И здесь мы приходим к уже знакомой нам по кинематографу концепции зеркала: за его сверкающей гладью открывается человеческая психика. «Падение четвертой стены», якобы достигнутое телевидением (когда зритель видит жизнь словно по мановению Асмодея, без всяких препон для зрения), впервые учинил, конечно, кинематограф, если не принимать во внимание гораздо более ранние успехи театра все на том же поприще. И если забыть, что самые ранние попытки увидеть «нутро» человека предприняла мифология — в истории о Нарциссе, смотрящемся в зеркало вод.
Завершаю свою характеристику «Преподавателя симметрии», когда окончание битовского труда лишь очень смутно различимо в тумане грядущих дней и публикаций (где-то промелькнуло обещание «Юности» или самого автора — продолжить начатое, но никто никаких гарантий не давал и сроков не указывал). Поэтому особенно соблазнительной выглядит возможность предсказать некоторые детали дальнейшего Тайрд-Боффина, опираясь на «проспект» самого автора (имею в виду таблицу глагольных форм в предисловии переводчика — стало быть, самого Андрея Битова; ее парадигмы воскрешают Борхеса с его привычкой пользоваться инструментарием научных дисциплин).
Вполне очевиден интерес повествователя к экспериментальной трактовке времени. Улики? Пожалуйста — перечень заголовков, растасованных по всем этим клеточкам под многозначительными рубриками: презент, паст, фьюче, фьюче ин зе паст (по вертикали), индефинит, континьюс, перфект, перфект континьюс (по горизонтали): «Столетие отмены календаря», «Последний случай писем», «Таблетки для Свифта», «Ухо Моцарта». Расставлены по местам известные нам фрагменты: «Вид неба Трои» и проч. — и теперь, с такой точки зрения, заметней становится их дифференциация по модальностям, по степени завершенности, отрешенности, реальности, по оттенкам прошлого, настоящего, будущего.
Эксперименты со временем — не такая уж диковинка для литературы, но в сопряжении с прогностической сводкой глагольных времен, оформленной под таблицу Менделеева, не повседневная рутина.
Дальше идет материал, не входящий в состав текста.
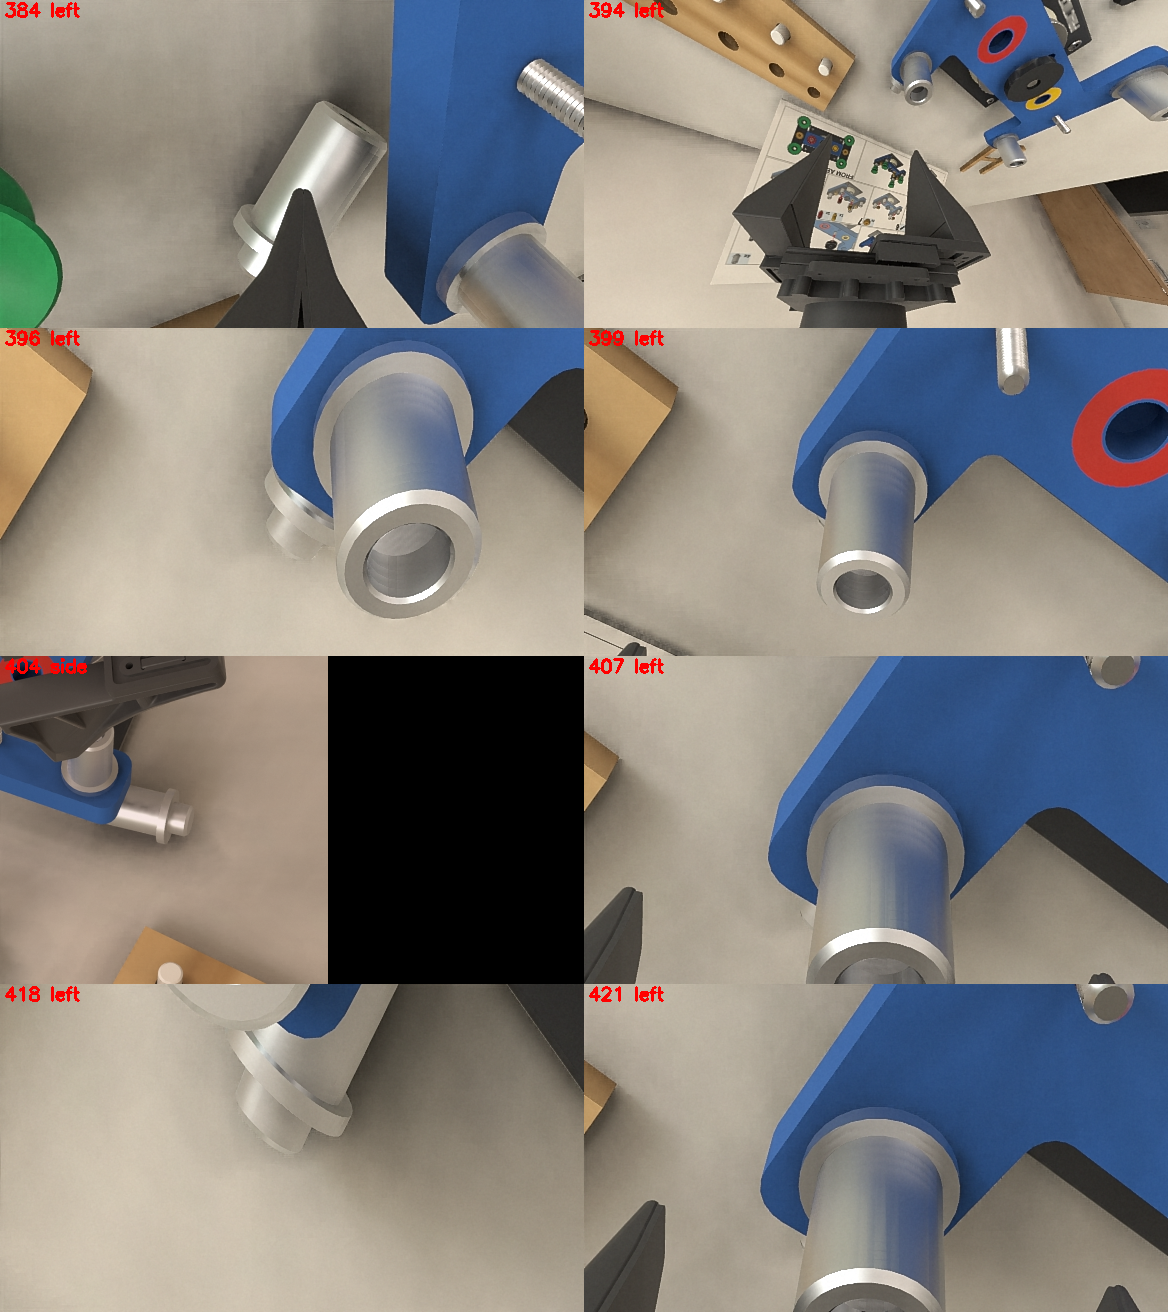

Особенно когда со всех сторон лезут красноречивые намеки вроде заглавия «Евангелие от лукавого», которое очень уж перекликается с прославленным «Евангелием от Воланда», или прямой пристрелки к теме Ван Гога под вывеской «Ухо Моцарта».
А теперь вспомним, что «Евангелие от лукавого» — не просто зеркальный отклик на «Мастера и Маргариту», но еще и зеркало, возведенное в некую математическую степень: оно отражает главы, трактованные самим Булгаковым и уж во всяком случае его комментаторами — как «зеркало в зеркале».
Что касается Ван Гога, то перед глазами сразу же после произнесения этого, имени возникает знаменитый автопортрет, а уж автопортреты без зеркала не пишутся и в первую очередь с зеркалом ассоциируются.
Конечно, мои пророчества — отчасти «шутейные». Но ведь известно: в каждой шутке есть доля правды, даже в самой банальной. И следовательно, есть некоторые основания ожидать, что в последующих уроках «Преподавателя симметрии» многие часы и занятия будут отведены наблюдениям над зеркалами, зеркальными отражениями, зазеркальем, зеркальными соответствиями, сновидениями, симметриями и асимметриями, прямыми и пародийными. И развертываться этот парад зеркал будет в различных временах — не только в элементарных прошлом, настоящем и будущем, но еще и в вымышленных, предполагаемых, отрицаемых, потусторонних, параллельных и даже перпендикулярных.
Соотнесение образа зеркала с определенными временными категориями, а при необходимости — с социальными характеристиками тех или иных «времен», эпох, периодов вырабатывается на протяжении веков в традицию… «Магдалина с зеркалом» Латура напоминает о преходящести всего земного, но она одновременно выставляет оценки, положительные и отрицательные, она грозит назидательным пальцем, предупреждая, что твое «завтра» невидимыми зависимостями связано с твоим «сегодня» — и даже наоборот.
Синдром Никифорова
В психической жизни современного человека зеркала участвуют значительно активнее, чем в старые добрые времена Веласкеса. Что такое, например, телевизор, как не зеркало, способное отразить — и нам показать весь белый свет, и тех, кто всех милее, всех румяней и белее, и тех, кто, по законам контраста, всех ужаснее, и Ниагарский водопад, и атомный реактор, и старый фильм Андрея Тарковского по еще более старому (но, в общем, еще вполне современному) роману Станислава Лема.